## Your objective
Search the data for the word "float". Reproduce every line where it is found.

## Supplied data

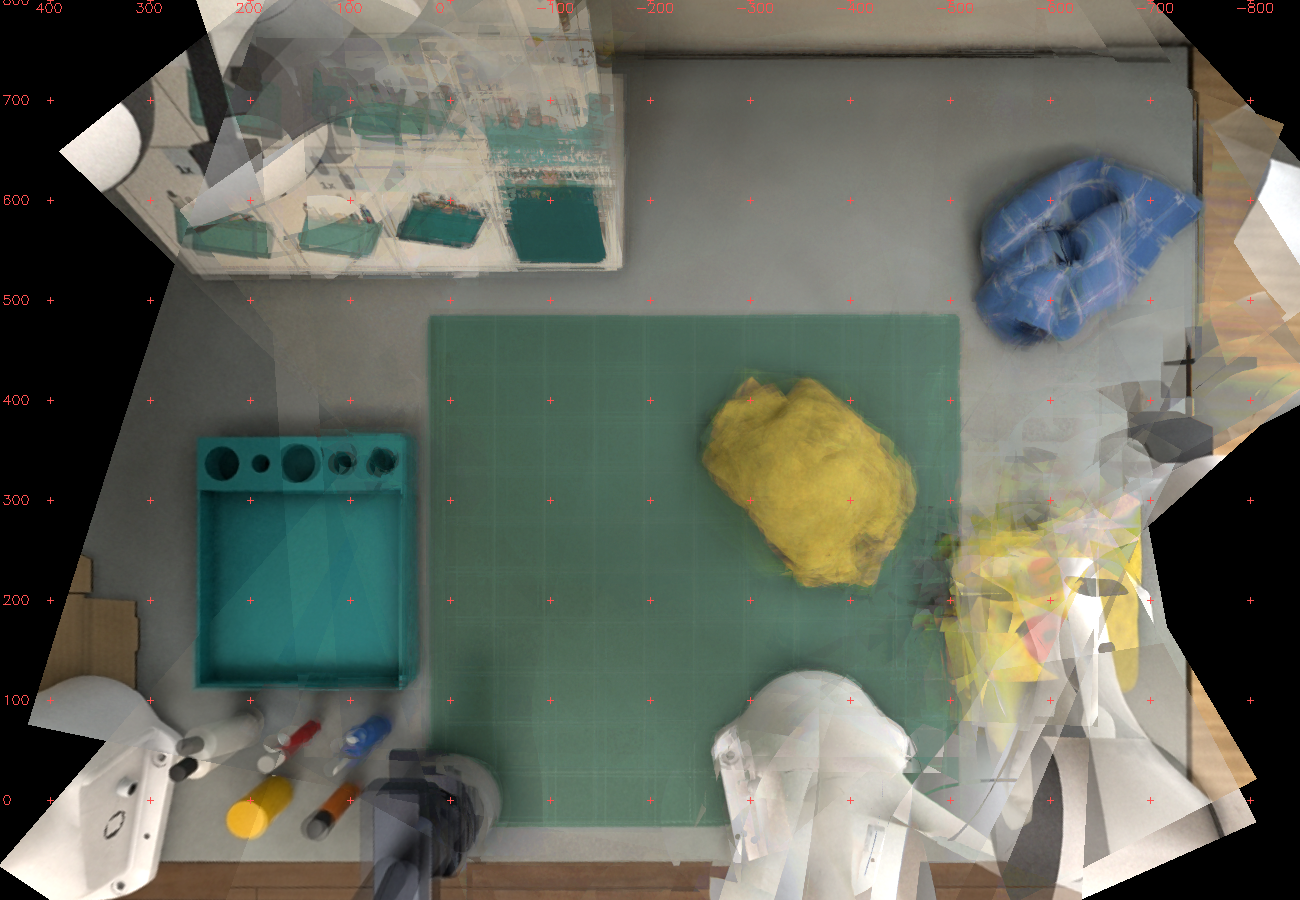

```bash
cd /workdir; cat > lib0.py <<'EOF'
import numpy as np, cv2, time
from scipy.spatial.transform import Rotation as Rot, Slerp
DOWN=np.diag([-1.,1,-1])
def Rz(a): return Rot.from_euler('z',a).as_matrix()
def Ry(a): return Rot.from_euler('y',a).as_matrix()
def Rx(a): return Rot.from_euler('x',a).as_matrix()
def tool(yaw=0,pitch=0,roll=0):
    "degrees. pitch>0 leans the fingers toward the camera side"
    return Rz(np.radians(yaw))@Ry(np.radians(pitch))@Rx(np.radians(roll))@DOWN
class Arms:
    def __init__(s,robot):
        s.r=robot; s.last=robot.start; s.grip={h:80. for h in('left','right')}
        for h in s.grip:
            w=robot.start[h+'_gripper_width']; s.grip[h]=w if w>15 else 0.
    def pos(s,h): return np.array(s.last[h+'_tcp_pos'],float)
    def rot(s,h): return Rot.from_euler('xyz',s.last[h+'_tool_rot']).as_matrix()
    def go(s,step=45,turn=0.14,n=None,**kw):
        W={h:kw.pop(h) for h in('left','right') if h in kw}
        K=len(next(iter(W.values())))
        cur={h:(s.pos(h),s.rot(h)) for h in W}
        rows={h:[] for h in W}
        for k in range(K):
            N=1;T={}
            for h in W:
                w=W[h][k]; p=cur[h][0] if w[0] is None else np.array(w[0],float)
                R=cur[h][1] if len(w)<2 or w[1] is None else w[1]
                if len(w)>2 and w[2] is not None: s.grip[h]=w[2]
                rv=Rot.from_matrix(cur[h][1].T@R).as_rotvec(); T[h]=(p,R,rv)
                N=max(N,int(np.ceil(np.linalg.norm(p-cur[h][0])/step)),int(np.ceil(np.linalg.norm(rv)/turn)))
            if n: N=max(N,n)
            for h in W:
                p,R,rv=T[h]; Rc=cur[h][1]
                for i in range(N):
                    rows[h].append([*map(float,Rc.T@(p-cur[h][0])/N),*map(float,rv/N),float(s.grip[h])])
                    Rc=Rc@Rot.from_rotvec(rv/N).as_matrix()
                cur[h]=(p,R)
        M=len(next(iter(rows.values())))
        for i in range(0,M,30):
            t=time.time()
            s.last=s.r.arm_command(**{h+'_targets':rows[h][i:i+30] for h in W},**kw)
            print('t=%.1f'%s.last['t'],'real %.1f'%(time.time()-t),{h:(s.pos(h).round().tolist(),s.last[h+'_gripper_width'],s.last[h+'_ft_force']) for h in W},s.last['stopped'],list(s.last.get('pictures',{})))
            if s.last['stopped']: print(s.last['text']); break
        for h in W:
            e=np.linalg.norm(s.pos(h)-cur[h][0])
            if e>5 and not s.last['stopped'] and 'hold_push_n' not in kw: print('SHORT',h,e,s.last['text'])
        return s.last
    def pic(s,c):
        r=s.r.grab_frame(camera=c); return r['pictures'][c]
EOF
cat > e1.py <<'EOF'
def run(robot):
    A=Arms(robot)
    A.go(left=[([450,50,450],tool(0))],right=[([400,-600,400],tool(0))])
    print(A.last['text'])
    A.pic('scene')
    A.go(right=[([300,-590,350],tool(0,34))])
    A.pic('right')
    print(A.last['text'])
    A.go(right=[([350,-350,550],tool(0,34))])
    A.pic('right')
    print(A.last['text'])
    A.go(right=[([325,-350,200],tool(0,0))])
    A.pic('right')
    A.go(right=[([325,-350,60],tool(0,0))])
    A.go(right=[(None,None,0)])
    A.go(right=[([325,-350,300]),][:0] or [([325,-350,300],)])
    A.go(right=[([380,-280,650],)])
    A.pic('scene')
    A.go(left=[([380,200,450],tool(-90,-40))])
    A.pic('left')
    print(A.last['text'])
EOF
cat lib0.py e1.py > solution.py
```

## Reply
    def pos(s,h): return np.array(s.last[h+'_tcp_pos'],float)
                w=W[h][k]; p=cur[h][0] if w[0] is None else np.array(w[0],float)
                    rows[h].append([*map(float,Rc.T@(p-cur[h][0])/N),*map(float,rv/N),float(s.grip[h])])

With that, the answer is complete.